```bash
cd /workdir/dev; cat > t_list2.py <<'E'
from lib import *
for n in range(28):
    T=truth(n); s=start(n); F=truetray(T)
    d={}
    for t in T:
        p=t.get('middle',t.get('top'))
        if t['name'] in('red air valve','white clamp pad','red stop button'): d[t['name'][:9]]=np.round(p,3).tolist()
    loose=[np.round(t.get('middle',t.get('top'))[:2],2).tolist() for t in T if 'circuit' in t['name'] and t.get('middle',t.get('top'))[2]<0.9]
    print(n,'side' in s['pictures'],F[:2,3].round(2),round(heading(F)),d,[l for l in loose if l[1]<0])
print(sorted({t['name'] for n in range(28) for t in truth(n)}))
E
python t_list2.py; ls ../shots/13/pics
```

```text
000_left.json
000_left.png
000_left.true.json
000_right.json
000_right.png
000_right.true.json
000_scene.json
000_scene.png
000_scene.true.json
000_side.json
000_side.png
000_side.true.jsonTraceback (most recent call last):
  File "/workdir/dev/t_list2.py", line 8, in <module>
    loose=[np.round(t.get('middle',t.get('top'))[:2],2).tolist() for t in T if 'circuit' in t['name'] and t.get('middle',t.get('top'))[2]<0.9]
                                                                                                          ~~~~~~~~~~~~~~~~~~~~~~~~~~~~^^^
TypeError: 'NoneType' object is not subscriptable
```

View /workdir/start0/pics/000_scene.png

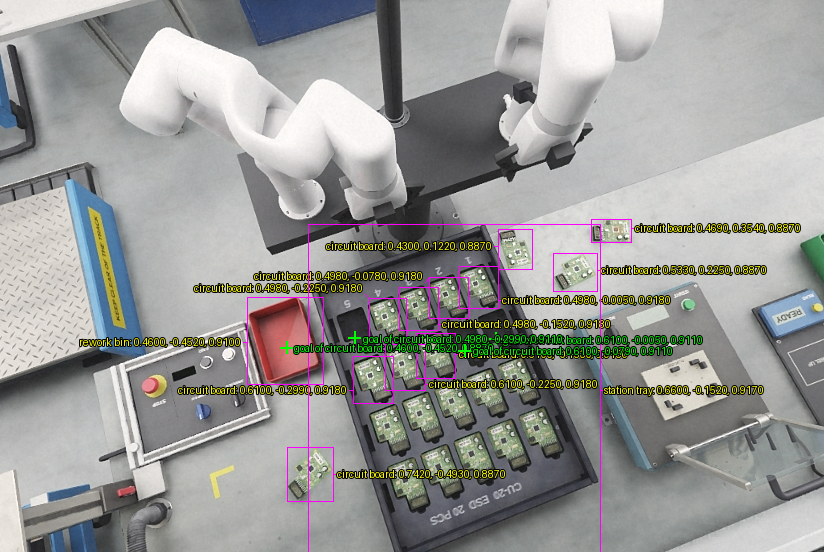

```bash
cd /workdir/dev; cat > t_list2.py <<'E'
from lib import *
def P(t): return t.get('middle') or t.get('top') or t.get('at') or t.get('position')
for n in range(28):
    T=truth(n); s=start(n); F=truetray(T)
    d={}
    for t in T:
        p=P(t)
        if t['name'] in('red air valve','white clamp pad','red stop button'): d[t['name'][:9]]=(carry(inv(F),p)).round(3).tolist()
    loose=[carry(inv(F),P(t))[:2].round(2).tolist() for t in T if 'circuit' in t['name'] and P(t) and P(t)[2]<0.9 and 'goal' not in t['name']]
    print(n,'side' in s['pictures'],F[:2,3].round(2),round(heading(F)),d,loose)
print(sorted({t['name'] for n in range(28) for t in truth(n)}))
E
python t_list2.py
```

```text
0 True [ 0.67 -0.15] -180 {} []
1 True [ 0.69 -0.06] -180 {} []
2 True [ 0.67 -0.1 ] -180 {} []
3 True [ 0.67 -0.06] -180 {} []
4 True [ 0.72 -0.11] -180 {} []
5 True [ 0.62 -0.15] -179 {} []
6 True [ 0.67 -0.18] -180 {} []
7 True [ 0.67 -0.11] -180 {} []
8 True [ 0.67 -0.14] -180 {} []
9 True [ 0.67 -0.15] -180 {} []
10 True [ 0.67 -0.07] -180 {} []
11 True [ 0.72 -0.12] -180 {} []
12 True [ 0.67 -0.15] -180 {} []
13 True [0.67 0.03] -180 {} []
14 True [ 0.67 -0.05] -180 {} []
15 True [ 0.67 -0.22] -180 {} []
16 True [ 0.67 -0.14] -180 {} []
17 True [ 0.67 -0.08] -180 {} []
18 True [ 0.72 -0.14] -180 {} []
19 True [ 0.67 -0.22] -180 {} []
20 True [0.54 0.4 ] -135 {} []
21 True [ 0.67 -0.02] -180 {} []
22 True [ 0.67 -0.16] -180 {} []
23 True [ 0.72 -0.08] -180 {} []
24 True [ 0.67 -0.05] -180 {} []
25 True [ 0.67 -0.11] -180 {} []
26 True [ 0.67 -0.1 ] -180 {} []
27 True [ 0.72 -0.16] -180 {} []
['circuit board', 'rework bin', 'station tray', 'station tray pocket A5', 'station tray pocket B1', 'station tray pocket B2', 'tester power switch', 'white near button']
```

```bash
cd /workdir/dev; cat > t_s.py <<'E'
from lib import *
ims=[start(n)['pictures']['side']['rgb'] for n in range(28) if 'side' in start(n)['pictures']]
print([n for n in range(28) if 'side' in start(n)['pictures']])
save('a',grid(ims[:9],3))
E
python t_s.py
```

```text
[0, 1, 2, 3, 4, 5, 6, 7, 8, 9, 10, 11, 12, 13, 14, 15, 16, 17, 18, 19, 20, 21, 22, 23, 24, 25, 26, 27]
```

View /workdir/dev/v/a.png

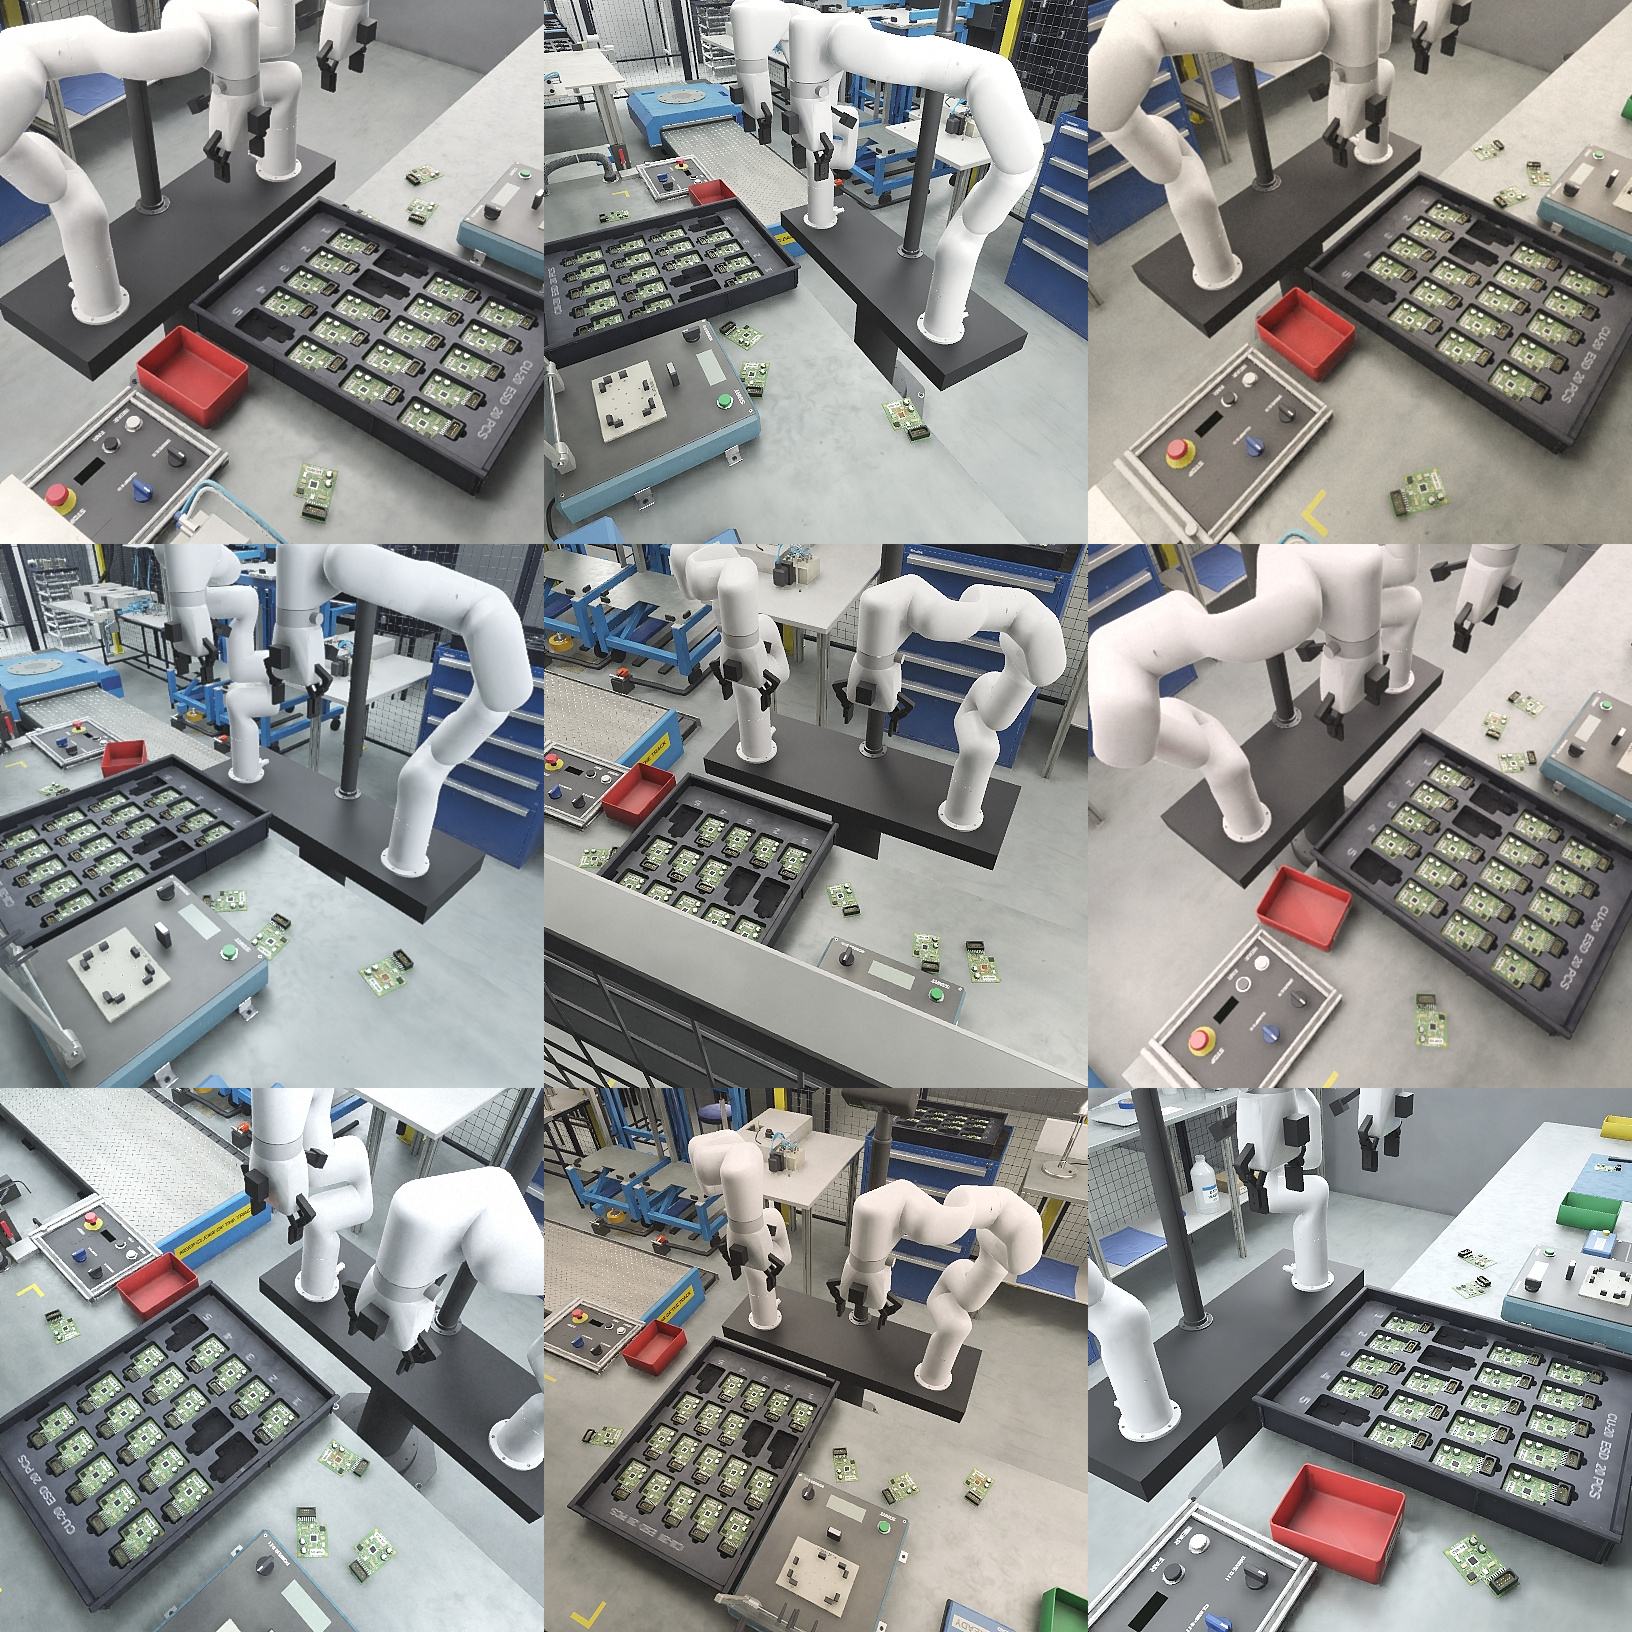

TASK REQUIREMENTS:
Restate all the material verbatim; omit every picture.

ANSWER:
```bash
cd /workdir/dev; cat > t_list2.py <<'E'
from lib import *
for n in range(28):
    T=truth(n); s=start(n); F=truetray(T)
    d={}
    for t in T:
        p=t.get('middle',t.get('top'))
        if t['name'] in('red air valve','white clamp pad','red stop button'): d[t['name'][:9]]=np.round(p,3).tolist()
    loose=[np.round(t.get('middle',t.get('top'))[:2],2).tolist() for t in T if 'circuit' in t['name'] and t.get('middle',t.get('top'))[2]<0.9]
    print(n,'side' in s['pictures'],F[:2,3].round(2),round(heading(F)),d,[l for l in loose if l[1]<0])
print(sorted({t['name'] for n in range(28) for t in truth(n)}))
E
python t_list2.py; ls ../shots/13/pics
```

```text
000_left.json
000_left.png
000_left.true.json
000_right.json
000_right.png
000_right.true.json
000_scene.json
000_scene.png
000_scene.true.json
000_side.json
000_side.png
000_side.true.jsonTraceback (most recent call last):
  File "/workdir/dev/t_list2.py", line 8, in <module>
    loose=[np.round(t.get('middle',t.get('top'))[:2],2).tolist() for t in T if 'circuit' in t['name'] and t.get('middle',t.get('top'))[2]<0.9]
                                                                                                          ~~~~~~~~~~~~~~~~~~~~~~~~~~~~^^^
TypeError: 'NoneType' object is not subscriptable
```

View /workdir/start0/pics/000_scene.png


```bash
cd /workdir/dev; cat > t_list2.py <<'E'
from lib import *
def P(t): return t.get('middle') or t.get('top') or t.get('at') or t.get('position')
for n in range(28):
    T=truth(n); s=start(n); F=truetray(T)
    d={}
    for t in T:
        p=P(t)
        if t['name'] in('red air valve','white clamp pad','red stop button'): d[t['name'][:9]]=(carry(inv(F),p)).round(3).tolist()
    loose=[carry(inv(F),P(t))[:2].round(2).tolist() for t in T if 'circuit' in t['name'] and P(t) and P(t)[2]<0.9 and 'goal' not in t['name']]
    print(n,'side' in s['pictures'],F[:2,3].round(2),round(heading(F)),d,loose)
print(sorted({t['name'] for n in range(28) for t in truth(n)}))
E
python t_list2.py
```

```text
0 True [ 0.67 -0.15] -180 {} []
1 True [ 0.69 -0.06] -180 {} []
2 True [ 0.67 -0.1 ] -180 {} []
3 True [ 0.67 -0.06] -180 {} []
4 True [ 0.72 -0.11] -180 {} []
5 True [ 0.62 -0.15] -179 {} []
6 True [ 0.67 -0.18] -180 {} []
7 True [ 0.67 -0.11] -180 {} []
8 True [ 0.67 -0.14] -180 {} []
9 True [ 0.67 -0.15] -180 {} []
10 True [ 0.67 -0.07] -180 {} []
11 True [ 0.72 -0.12] -180 {} []
12 True [ 0.67 -0.15] -180 {} []
13 True [0.67 0.03] -180 {} []
14 True [ 0.67 -0.05] -180 {} []
15 True [ 0.67 -0.22] -180 {} []
16 True [ 0.67 -0.14] -180 {} []
17 True [ 0.67 -0.08] -180 {} []
18 True [ 0.72 -0.14] -180 {} []
19 True [ 0.67 -0.22] -180 {} []
20 True [0.54 0.4 ] -135 {} []
21 True [ 0.67 -0.02] -180 {} []
22 True [ 0.67 -0.16] -180 {} []
23 True [ 0.72 -0.08] -180 {} []
24 True [ 0.67 -0.05] -180 {} []
25 True [ 0.67 -0.11] -180 {} []
26 True [ 0.67 -0.1 ] -180 {} []
27 True [ 0.72 -0.16] -180 {} []
['circuit board', 'rework bin', 'station tray', 'station tray pocket A5', 'station tray pocket B1', 'station tray pocket B2', 'tester power switch', 'white near button']
```

```bash
cd /workdir/dev; cat > t_s.py <<'E'
from lib import *
ims=[start(n)['pictures']['side']['rgb'] for n in range(28) if 'side' in start(n)['pictures']]
print([n for n in range(28) if 'side' in start(n)['pictures']])
save('a',grid(ims[:9],3))
E
python t_s.py
```

```text
[0, 1, 2, 3, 4, 5, 6, 7, 8, 9, 10, 11, 12, 13, 14, 15, 16, 17, 18, 19, 20, 21, 22, 23, 24, 25, 26, 27]
```

View /workdir/dev/v/a.png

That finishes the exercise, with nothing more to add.